During this time, it was advised for hikers of the A.T. to avoid a stretch of trail due to recent violence. Sunshine Sindy was a married woman from Maine hiking the trail ALONE going to her home in Maine where she had a group facility for people and their inner children. A lot of the new age things she was talking about I wouldn’t even know about until years later. I just listened to her speak of her journeys and of her empowerment.

She had my attention when, after I’d taken the half triangle sandwich and I was staring out the window silently, watching the rolling landscape of a road that I didn’t want to continue traveling on in so many facets; she’d told me I had the angriest aura she had ever seen.

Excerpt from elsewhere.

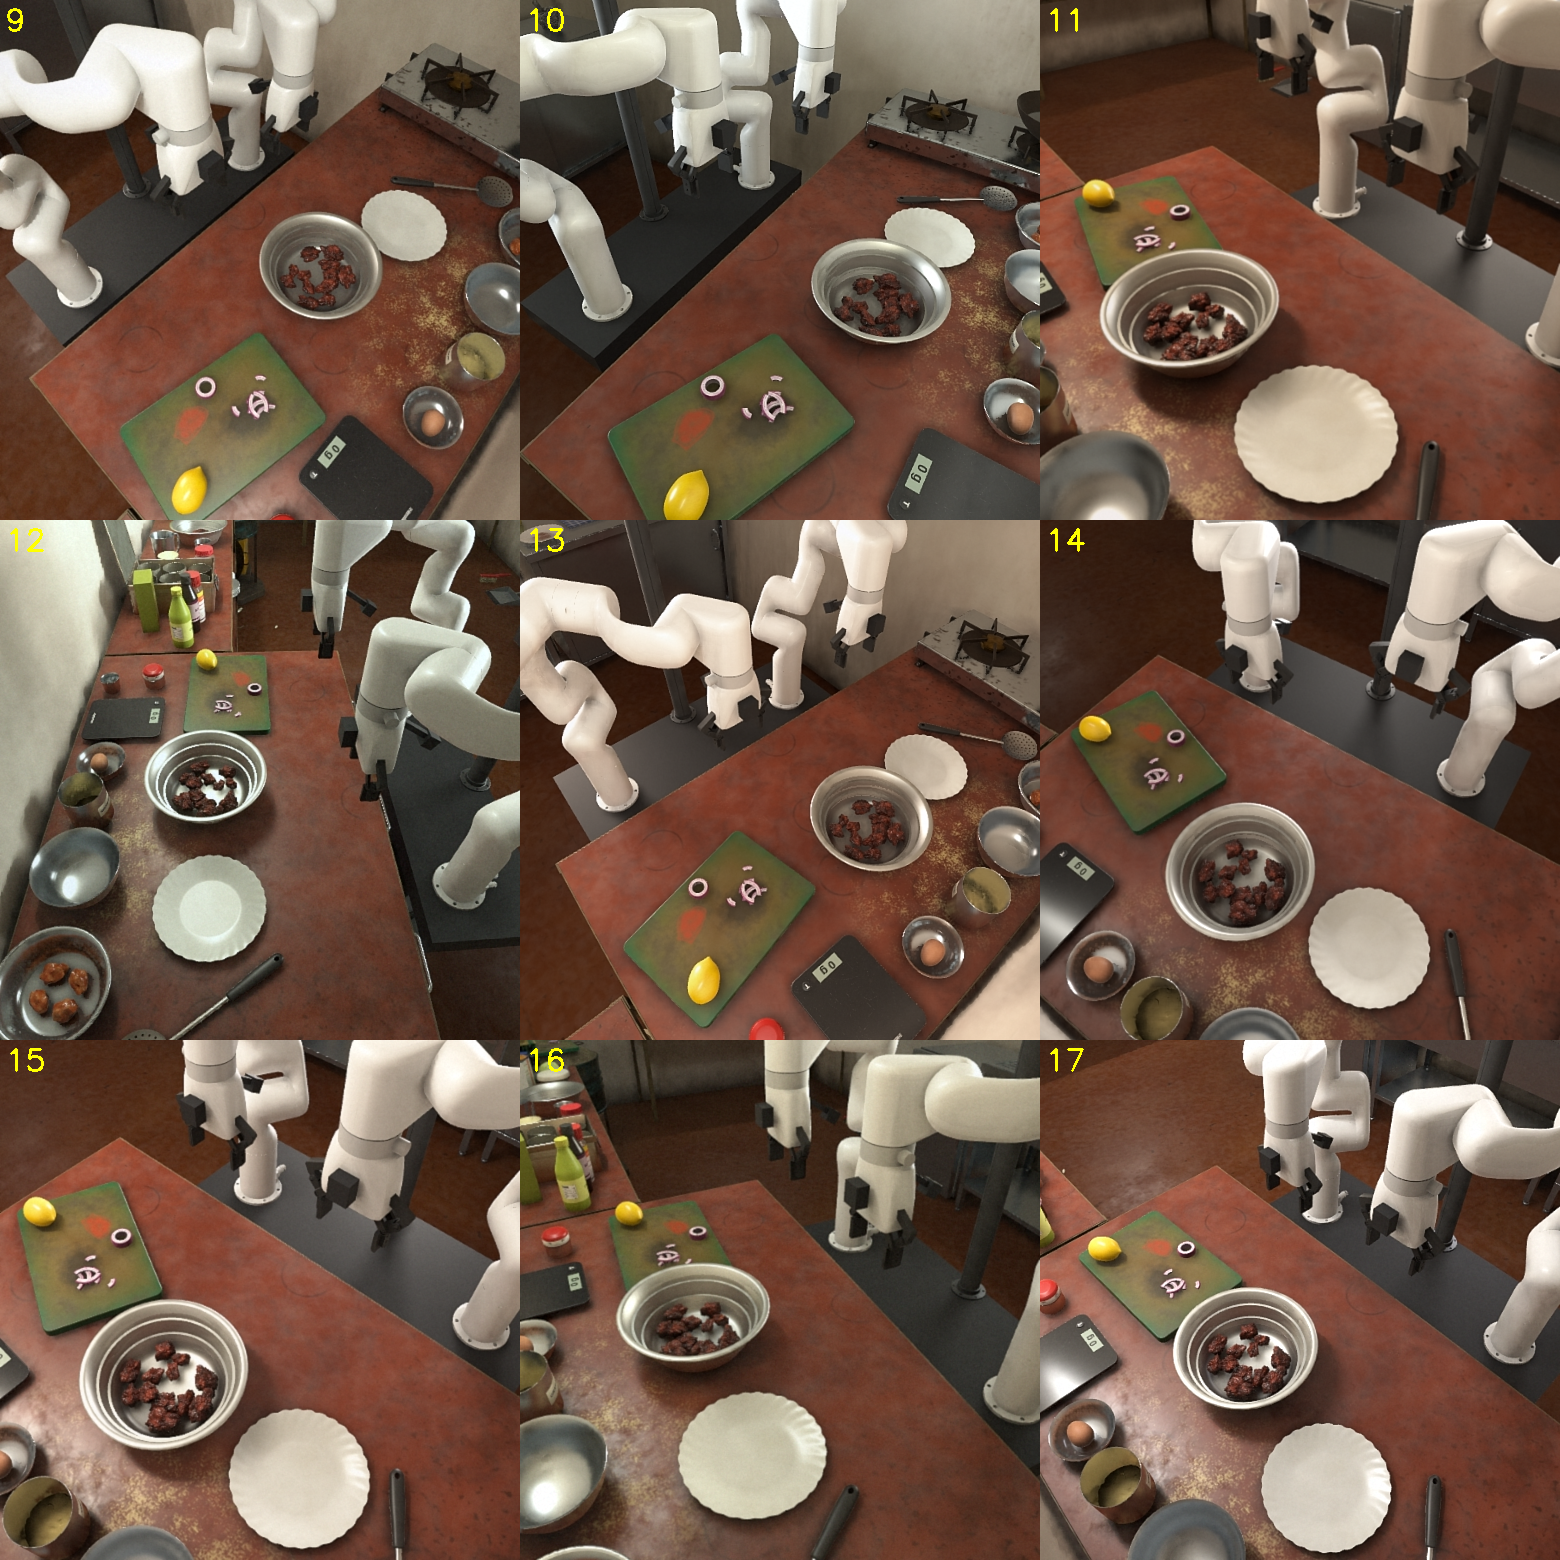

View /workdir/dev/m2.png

I was fascinated with her and do not remember sharing much about myself, I was broken and truly felt I had nothing to offer. I was so enamored with the idea of a girl walking day and night through the woods in strange sometimes dangerous terrain. She told me about the tents and huts. Wild pigs and naked hikers. Details like the fact that Sunshine Sindy was a trail name never occurred to me until I started reading all the books I could find on the trail years later.

I read books, because I had nobody to hike with me. I am a pussy and have no desire to do it alone. Honestly I’d prefer a large strong useful man who would be willing to not only carry me occasionally but not mind making out under duress like lack of coffee shops.

Not only was I fascinated with the idea of her hiking alone, the fact that she had a husband at home waiting for her that was supportive of her living freely and completely; made her a Goddess. I like to remember her with long wavy, Joni Mitchell blonde hair. I have no idea what her face looks like at all.  I was lost in her stories of adventure. Her next goal was to hike the Pacific Coast Trail, running from Mexico to Canada. Sunshine Sindy’s hike and fortuitous landing in the seat beside me that day was not a coincidence. The enchantment and sense of wonder that was given to me that day was a gift from nothing other than what can be explained as a guardian angel.

Month’s later I was living in my friend’s mother’s house struggling with Triple-Ex, drinking heavily and beginning my love affair with benzos. Muttering through a heated love affair with a Virgo who later succumbed to smoking cocaine. Mix in an unplanned, absolutely fucking not pregnancy. I was ridden with panic attacks and an unhealthy desire to sleep with managers of the Ice cream joint I waited tables second shift in.

{I will never underestimate the power of fucking things up between the hours of 1 and 3 am}

Shortly before my doctor made a reservation for me in a local psych hospital for the mentioned panic attacks and heavy drinking. Along with my winter attire in the summer and my lack of enthusiasm to get across the heavily travelled street very quickly; I came home, to somebody else’s home, to find a post card.

The post card was from Sunshine Sindy. She made it to the end of the trail. She told me I was loved and it was all going to be okay. I don’t ever remember giving her any of my personal information.

What I remember today about the day I received her postcard day is where I was standing, when I read it. And being utterly amazed that she remembered me. I felt loved – unconditionally.